La série ne parvient malheureusement jamais à se rattraper grâce à ses personnages. L’intrigue imaginée autour d’Amber, incarnée par Izuka Hoyle, en est probablement le meilleur exemple. Au gré de péripéties qui s’étirent bien au-delà du raisonnable, elle se retrouve attachée à Tibor alors qu’ils sont poursuivis de toutes parts. Sur le papier, l’idée pouvait promettre un huis clos agrémenté d’une cavale sous tension. À l’écran, elle donne surtout naissance à une succession de situations absurdes où les décisions des personnages semblent uniquement dictées par les besoins du scénario. Cette impression est renforcée par des dialogues d’une pauvreté assez sidérante. Les personnages passent leur temps à verbaliser ce que le spectateur a déjà compris ou à prendre des décisions qui défient toute logique. La galerie de seconds rôles censée coordonner les opérations à distance est d’ailleurs particulièrement caricaturale. Les héros sont envoyés dans la gueule du loup avec une escorte ridicule, pendant que ceux chargés de superviser la mission semblent accumuler les erreurs les plus grossières sans que personne ne s’en étonne réellement. Le rythme, qui cherche constamment à donner l’impression d’une urgence permanente, produit finalement l’effet inverse. Tout paraît artificiel. Les scènes d’action manquent de tension, les poursuites s’étirent inutilement et chaque nouvelle séquence donne l’impression de repousser une conclusion qui ne vient jamais.

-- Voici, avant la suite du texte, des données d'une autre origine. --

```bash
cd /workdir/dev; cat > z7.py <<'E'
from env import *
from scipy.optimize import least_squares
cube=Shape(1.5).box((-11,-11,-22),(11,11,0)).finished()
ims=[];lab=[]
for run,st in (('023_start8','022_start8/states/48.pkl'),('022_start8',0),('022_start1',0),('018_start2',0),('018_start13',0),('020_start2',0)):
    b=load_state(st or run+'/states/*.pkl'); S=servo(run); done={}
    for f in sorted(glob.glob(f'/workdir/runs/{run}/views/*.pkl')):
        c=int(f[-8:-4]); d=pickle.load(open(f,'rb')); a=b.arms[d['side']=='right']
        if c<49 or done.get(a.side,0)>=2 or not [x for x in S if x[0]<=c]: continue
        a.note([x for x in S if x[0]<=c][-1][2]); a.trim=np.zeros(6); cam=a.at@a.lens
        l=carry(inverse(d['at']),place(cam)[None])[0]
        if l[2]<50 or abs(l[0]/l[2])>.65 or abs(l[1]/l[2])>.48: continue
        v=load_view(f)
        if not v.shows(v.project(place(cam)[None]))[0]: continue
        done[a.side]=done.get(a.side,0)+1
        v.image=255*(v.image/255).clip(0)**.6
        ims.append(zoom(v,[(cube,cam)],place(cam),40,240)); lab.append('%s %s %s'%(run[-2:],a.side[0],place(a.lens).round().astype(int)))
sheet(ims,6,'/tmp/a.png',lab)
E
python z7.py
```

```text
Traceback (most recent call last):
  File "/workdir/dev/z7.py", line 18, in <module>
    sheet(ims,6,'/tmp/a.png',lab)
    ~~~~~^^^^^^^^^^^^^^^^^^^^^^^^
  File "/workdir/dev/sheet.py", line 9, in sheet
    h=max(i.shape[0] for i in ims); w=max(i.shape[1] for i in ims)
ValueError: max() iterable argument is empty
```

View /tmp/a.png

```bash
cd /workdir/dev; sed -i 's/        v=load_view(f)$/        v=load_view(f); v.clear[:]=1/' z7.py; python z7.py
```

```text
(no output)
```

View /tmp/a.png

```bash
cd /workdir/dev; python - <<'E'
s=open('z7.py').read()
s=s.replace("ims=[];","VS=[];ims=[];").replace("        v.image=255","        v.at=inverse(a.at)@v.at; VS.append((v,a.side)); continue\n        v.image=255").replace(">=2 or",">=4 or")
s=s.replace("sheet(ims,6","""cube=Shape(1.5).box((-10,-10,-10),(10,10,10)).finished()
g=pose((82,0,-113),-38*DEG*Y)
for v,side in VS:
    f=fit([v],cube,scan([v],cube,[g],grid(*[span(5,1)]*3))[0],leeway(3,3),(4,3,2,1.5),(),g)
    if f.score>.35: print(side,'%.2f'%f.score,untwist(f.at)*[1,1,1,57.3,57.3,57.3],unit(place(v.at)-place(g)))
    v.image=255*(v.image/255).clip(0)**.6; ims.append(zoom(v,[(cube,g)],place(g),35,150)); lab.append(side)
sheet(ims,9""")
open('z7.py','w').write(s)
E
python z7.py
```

Même le générique participe à cette impression de production sans identité. Il donne d’emblée le ton d’une série qui paraît triste, impersonnelle et incapable de proposer la moindre idée de mise en scène un tant soit peu mémorable. Il y a un peu moins de deux ans, nous avions regardé dans son intégralité La Chute de Paris (Paris Has Fallen), autre série qui rêvait ouvertement de marcher sur les traces de 24 heures chrono sans jamais réellement y parvenir. Nous pensions difficile de faire pire même si la série n’était pas non plus catastrophique. Prisoner y arrive pourtant sans difficulté, et de loin. Ces deux premiers épisodes nous ont laissés un sentiment de profond gâchis. Avec un créateur aussi expérimenté, un casting porté par Tahar Rahim et une coproduction entre Canal+ et Sky, tous les ingrédients semblaient réunis pour proposer un thriller d’espionnage nerveux et moderne. Au lieu de cela, Prisoner accumule les maladresses. La réalisation est datée, les effets spéciaux sont souvent ratés, les dialogues paraissent écrits sans la moindre subtilité et les personnages prennent des décisions si absurdes (sans parler de leur talent à tous de savoir verbaliser spontanément des constats au ras des pâquerettes) qu’il devient difficile de s’investir dans leur sort. Chaque tentative de créer du suspense tombe à plat et rappelle surtout combien certaines références du genre maîtrisaient déjà ces mécaniques… il y a plus de vingt ans. Nous nous arrêterons donc après ces deux premiers épisodes. Ce qui devait être une nouvelle série originale ambitieuse se révèle finalement n’être qu’une interminable démonstration de tout ce qu’un thriller d’espionnage moderne devrait justement éviter.